What is the problem that is being solved?

Most ML frameworks, such as TF, support model training, but don’t have a core policy for model serving i.e. deploying a model to make real world predictions. A system is needed to interpose between applications and ML frameworks, which can select and serve the best models produced by an ML framework and specifically tailor it for the application in question. This serving system, used for inference, must be latency sensitive to fit user needs and must scale to match application load.

What are the key results?

The authors present Clipper, a low latency online prediction serving system which acts as a serving layer between ML frameworks and end user applications. The main goals of Clipper are low latency, high throughput, and improved accuracy.

To accomplish these goals, Clipper employs a layered architecture:

  1. model abstraction - abstracts models behind a common API so applications don’t have to worry about model specifics
  2. model selection - select and combine predictions across models

At a high level, applications send prediction requests to Clipper through the model selection layer. This layer then send requests to be batched at the model abstraction layer. Once a batch has accumulated, it is sent to the model for prediction. Upon prediction completion of a batch, the model abstraction layer sends these back to the model selection layer to serve to the client based on specific policies. Furthermore, prediction feedback is also sent back to the model selection layer to improve further prediction.

At the model abstraction layer, a prediction cache is used to serve common queries for models. It also employs an adaptive batching mechanism to maximize throughput while still hitting latency targets through an AIMD (think TCP) mechanism. Essentially, queries to models are batched as much as possible as long as the latency is under the target.

At the model selection layer, Clipper employs two main approaches to serving predictions. One is the selection based approach, where a single model with the greatest weight is chosen, it’s prediction used, then its weight adjusted based on loss feedback. This is computationally cheap since only one model has to be evaluated. The second is an ensemble approach where all models are asked for predictions and their (linear) weights adjusted based on loss feedback. This performs a bit better but is computationally expensive.

What are some of the limitations and how might this work be improved?

It would be useful if Clipper also provided some means for updating the underlying models used to predictions i.e. we could deploy new models when they become available and decomission old ones, or even better, keep around the best model version only.

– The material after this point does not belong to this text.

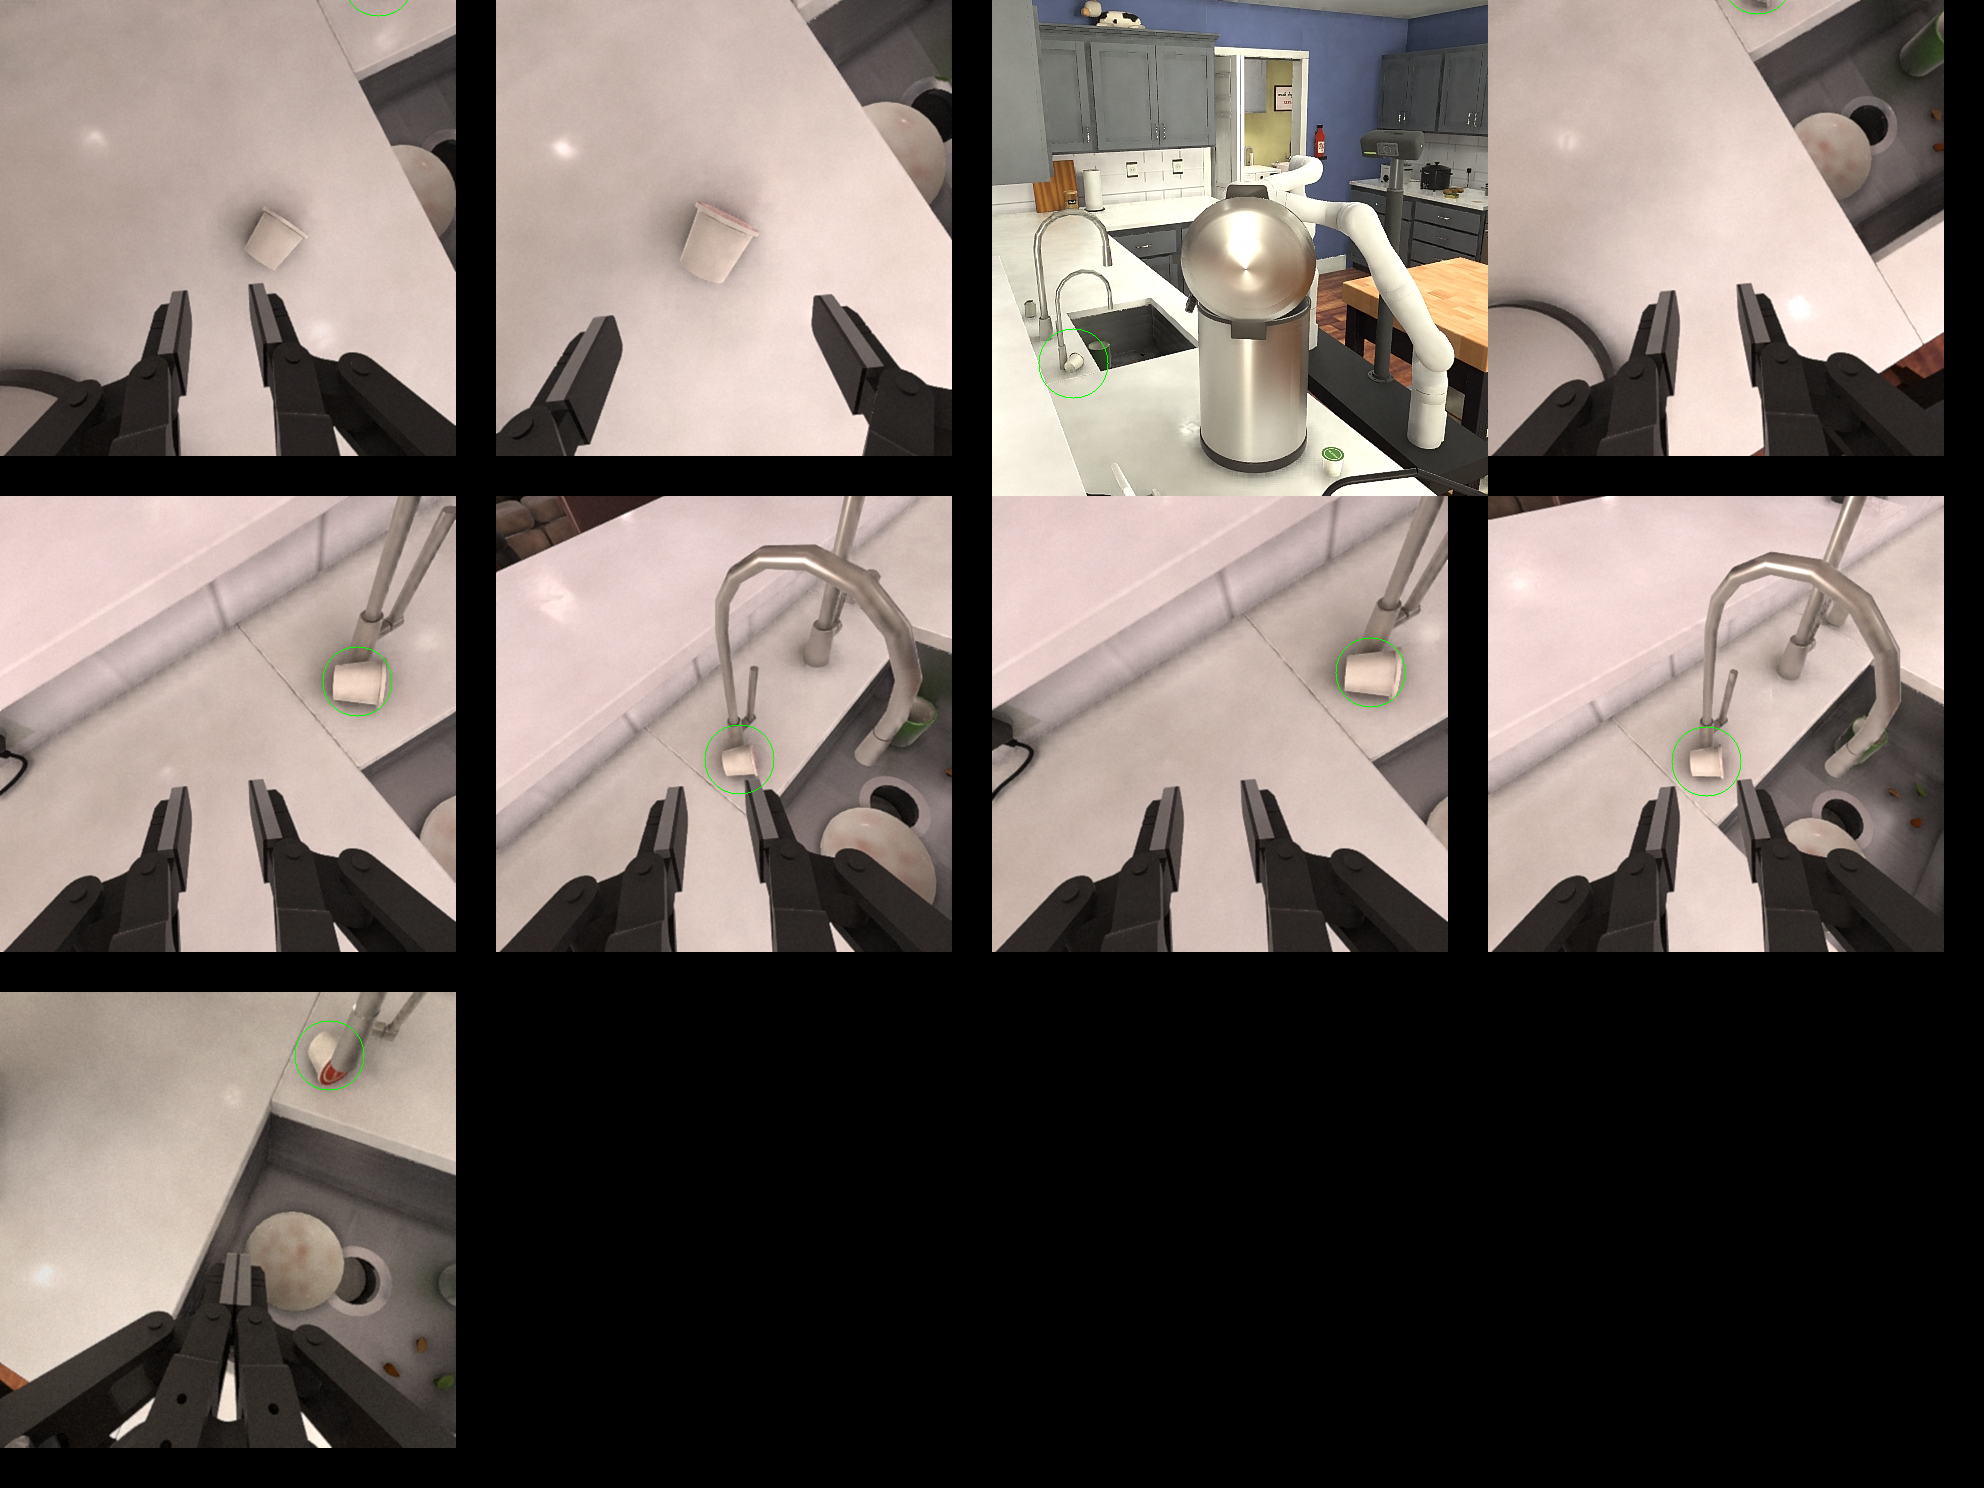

Since deployment is difficult or not really a part of Clipper right now, it becomes difficult to use as a dynamic system.

How might this work have long term impact?

As mentioned above, if there was a nice integration which was able to deploy and compare new versions of models dynamically on Clipper, this would serve as a robust way to do model deployment and serving. However, it remains to be seen whether more tightly integrated training and serving systems will be preferred over the multi-model paradigm by Clipper. I’m guessing Clipper will succeed as long as it provides clean integrations with existing frameworks and is easy to use for application developers.